In Germany, males earn from 13 cents to 31 cents per hour; in the United States males earn from 42 cents to $1.27 per hour; average in Germany, unKnown; average in the United States, 702 cents per hour.

Based upon these figures taken from governmental reports, it is quite conservative to say American pottery wages are three and one-half times those paid in Germany, and this may include Czechoslovakia, which has recently become quite a factor.

No official information is available as to rates of wages paid in the potteries of Japan. The office and factory doors of that country are closed to foreign inspection and there appears to be no means available to American manufacturers or to any governmental body, including the Tariff Commission, whereby the cost of production in Japan may be accurately compared with the cost of production in the United States.

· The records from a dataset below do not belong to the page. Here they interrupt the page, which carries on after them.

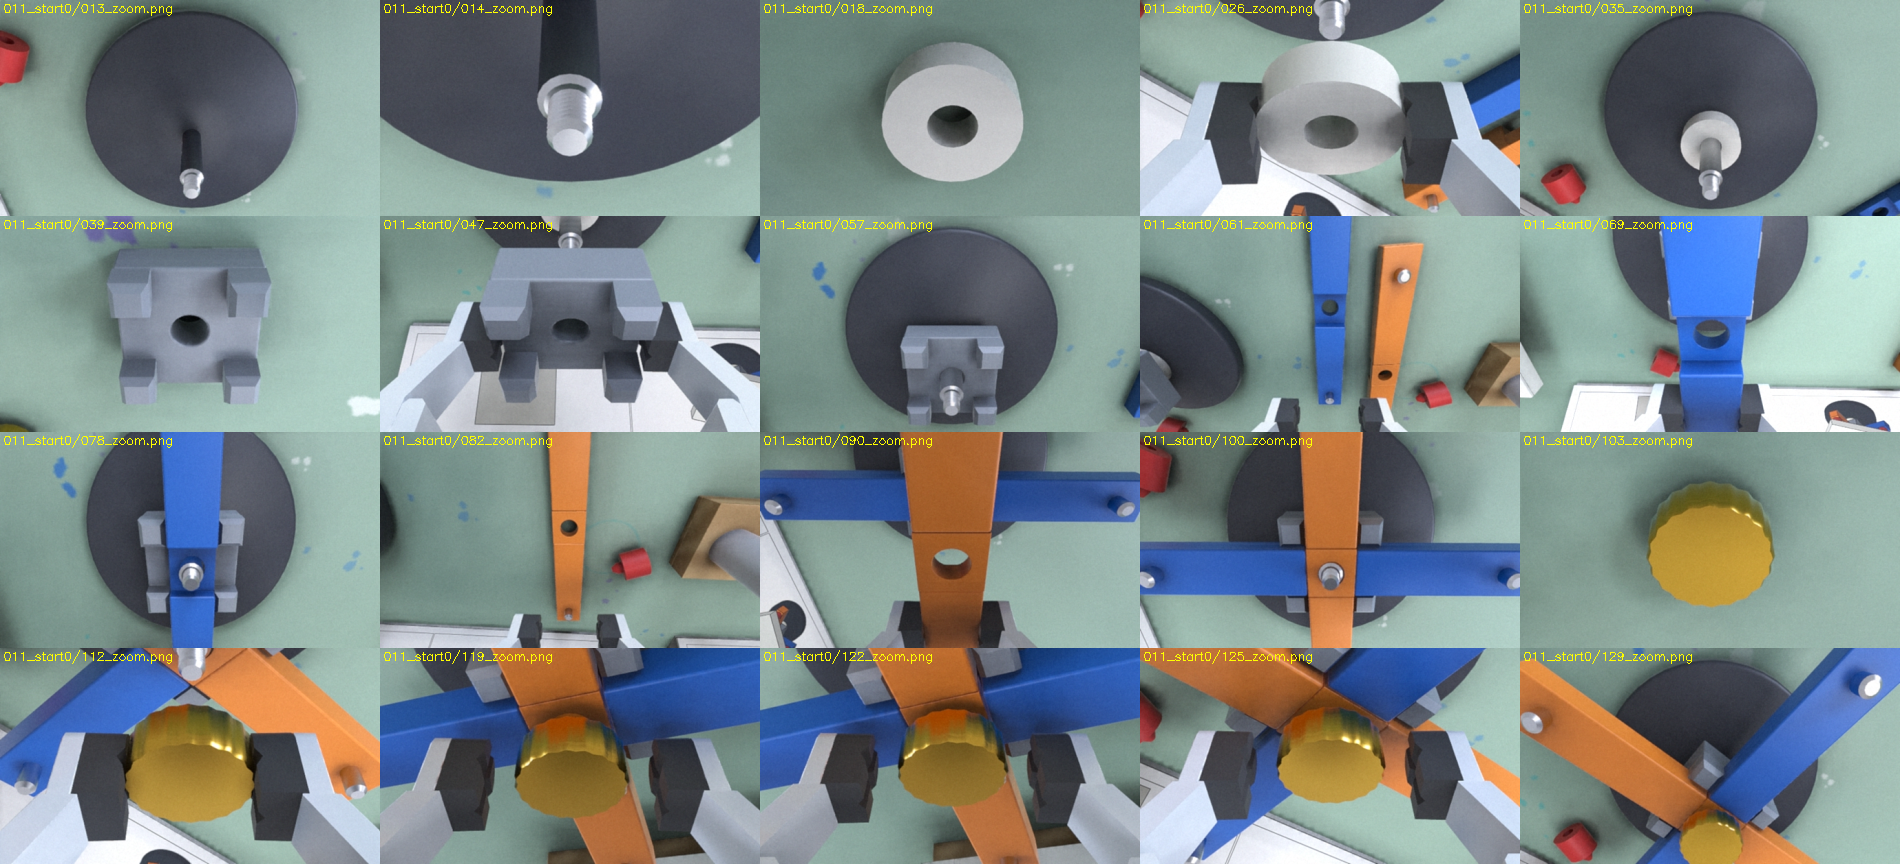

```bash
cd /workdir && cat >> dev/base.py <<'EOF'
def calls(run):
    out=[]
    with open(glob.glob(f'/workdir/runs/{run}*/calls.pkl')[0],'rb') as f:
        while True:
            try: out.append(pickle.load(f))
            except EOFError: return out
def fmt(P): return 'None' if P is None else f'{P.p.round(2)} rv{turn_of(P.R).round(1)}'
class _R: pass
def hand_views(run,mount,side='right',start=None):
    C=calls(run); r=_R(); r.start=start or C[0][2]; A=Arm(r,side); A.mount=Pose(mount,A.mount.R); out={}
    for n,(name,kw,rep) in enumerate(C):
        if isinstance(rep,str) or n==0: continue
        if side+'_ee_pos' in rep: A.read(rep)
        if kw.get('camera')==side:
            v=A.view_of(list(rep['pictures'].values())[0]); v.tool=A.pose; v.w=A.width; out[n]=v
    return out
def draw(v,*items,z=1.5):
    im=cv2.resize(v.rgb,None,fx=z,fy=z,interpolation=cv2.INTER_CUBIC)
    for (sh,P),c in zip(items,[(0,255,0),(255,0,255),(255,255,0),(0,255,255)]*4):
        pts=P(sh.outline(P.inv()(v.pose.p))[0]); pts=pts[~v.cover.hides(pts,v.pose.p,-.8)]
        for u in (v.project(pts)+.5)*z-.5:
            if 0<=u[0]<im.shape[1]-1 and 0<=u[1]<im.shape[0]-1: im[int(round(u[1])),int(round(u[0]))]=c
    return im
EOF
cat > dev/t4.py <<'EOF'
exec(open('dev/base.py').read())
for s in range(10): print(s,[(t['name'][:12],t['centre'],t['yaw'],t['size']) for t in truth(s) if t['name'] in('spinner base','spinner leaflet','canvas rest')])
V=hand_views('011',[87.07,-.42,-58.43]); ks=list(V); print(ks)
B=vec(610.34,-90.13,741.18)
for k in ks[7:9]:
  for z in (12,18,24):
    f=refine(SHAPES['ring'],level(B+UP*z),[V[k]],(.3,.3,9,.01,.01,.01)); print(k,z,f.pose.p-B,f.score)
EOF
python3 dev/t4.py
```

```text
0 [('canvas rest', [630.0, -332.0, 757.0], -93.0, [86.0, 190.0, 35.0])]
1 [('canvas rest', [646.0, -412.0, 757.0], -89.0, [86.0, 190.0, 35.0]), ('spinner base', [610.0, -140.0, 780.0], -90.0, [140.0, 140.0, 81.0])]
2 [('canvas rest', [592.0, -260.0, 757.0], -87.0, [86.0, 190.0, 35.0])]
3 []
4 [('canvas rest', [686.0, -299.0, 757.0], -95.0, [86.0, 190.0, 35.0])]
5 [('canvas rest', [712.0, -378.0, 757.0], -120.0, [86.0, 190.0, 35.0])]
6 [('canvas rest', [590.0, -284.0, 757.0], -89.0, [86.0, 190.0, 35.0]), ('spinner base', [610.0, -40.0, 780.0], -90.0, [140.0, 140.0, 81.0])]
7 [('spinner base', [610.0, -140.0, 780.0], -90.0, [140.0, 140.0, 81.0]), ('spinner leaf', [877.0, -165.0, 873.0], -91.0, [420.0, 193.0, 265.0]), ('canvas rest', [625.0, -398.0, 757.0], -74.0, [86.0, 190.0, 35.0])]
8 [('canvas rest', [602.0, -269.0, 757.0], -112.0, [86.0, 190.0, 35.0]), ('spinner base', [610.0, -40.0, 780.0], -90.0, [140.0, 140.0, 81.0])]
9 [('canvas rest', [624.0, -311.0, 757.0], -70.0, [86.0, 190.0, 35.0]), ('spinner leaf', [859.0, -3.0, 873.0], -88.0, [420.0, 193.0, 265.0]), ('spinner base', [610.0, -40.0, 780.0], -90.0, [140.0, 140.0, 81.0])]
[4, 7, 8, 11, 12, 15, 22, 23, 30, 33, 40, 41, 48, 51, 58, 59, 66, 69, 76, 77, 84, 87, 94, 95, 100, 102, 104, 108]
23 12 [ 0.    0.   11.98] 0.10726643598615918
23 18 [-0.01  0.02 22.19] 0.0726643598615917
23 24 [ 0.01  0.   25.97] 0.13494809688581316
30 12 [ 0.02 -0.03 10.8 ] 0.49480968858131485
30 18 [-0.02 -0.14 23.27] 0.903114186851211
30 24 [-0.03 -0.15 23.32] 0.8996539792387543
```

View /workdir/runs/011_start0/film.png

UNITED STATES STATISTICS COMPLETE AND FRANK

In this country we are frank and lay our cards on the table. In the publications of the Department of Commerce and of the Department of Labor the most valuable statistics and the most intimate details as to manufacturing operations are exposed that all the world may see.

In submitting our case to the Ways and Means Committee, it is the desire of the potters to present accurately all of the essential facts that may have a bearing upon the case. Much valuable information has been obtained from the following publications of the Department of Commerce:

Monthly Summary of Foreign Commerce of United States.
Annual Statistical Abstract of the United States.

Census of Manufactures.

Other details of equal value are revealed by publications of the Department of Labor, notably the Bulletin No. 412 of July, 1926, a publication of more than 160 pages, reporting the results of a survey of American pottery wages made by the department in 1925 with the cheerful cooperation of American manufacturers and American workers.

If statistics equally accurate and comprehensive were available from competing countries, our task in presenting our case to Congress would be much simplified, and the justice of our petition for a substantial increase over the rates of duty specified in paragraphs 211 and 212 would be apparent. But there appears to be no official or reliable information available as to rates of wages, nor as to production costs in the Japanese pottery industry. The representatives of the Japanese manufacturers and importers who in other years have appeared before the Ways and Means Committee could disclose such essential facts if they would, but they have not done so heretofore.

We can only infer what the wages must be from the prices at which they sell the product, and from a slight knowledge of the general level of Japanese wages in all industry. Computing upon that basis and knowing that labor cost in all Countries is approximately 60 per cent of total production cost of dishes, it may be assumed that Japanese female pottery workers do not receive more than the equivalent of 3 to 5 cents per hour and male workers more than 4 to 10 cents per hour. Therefore we believe the estimate that American pottery wages are eight times those of Japan is quite conservative.

In support of the statement that Japan has become by a long margin our chief competitor the following table is submitted, taken from data published by

the Department of Commerce in the Monthly Summary of Foreign Commerce. The table sets forth the number of dozens of decorated china imported from various countries for the first 10 months of the years 1926, 1927, and 1928. Only 10 months of all years are taken into account for the purpose of comparison, the latest figures available being for October, 1928.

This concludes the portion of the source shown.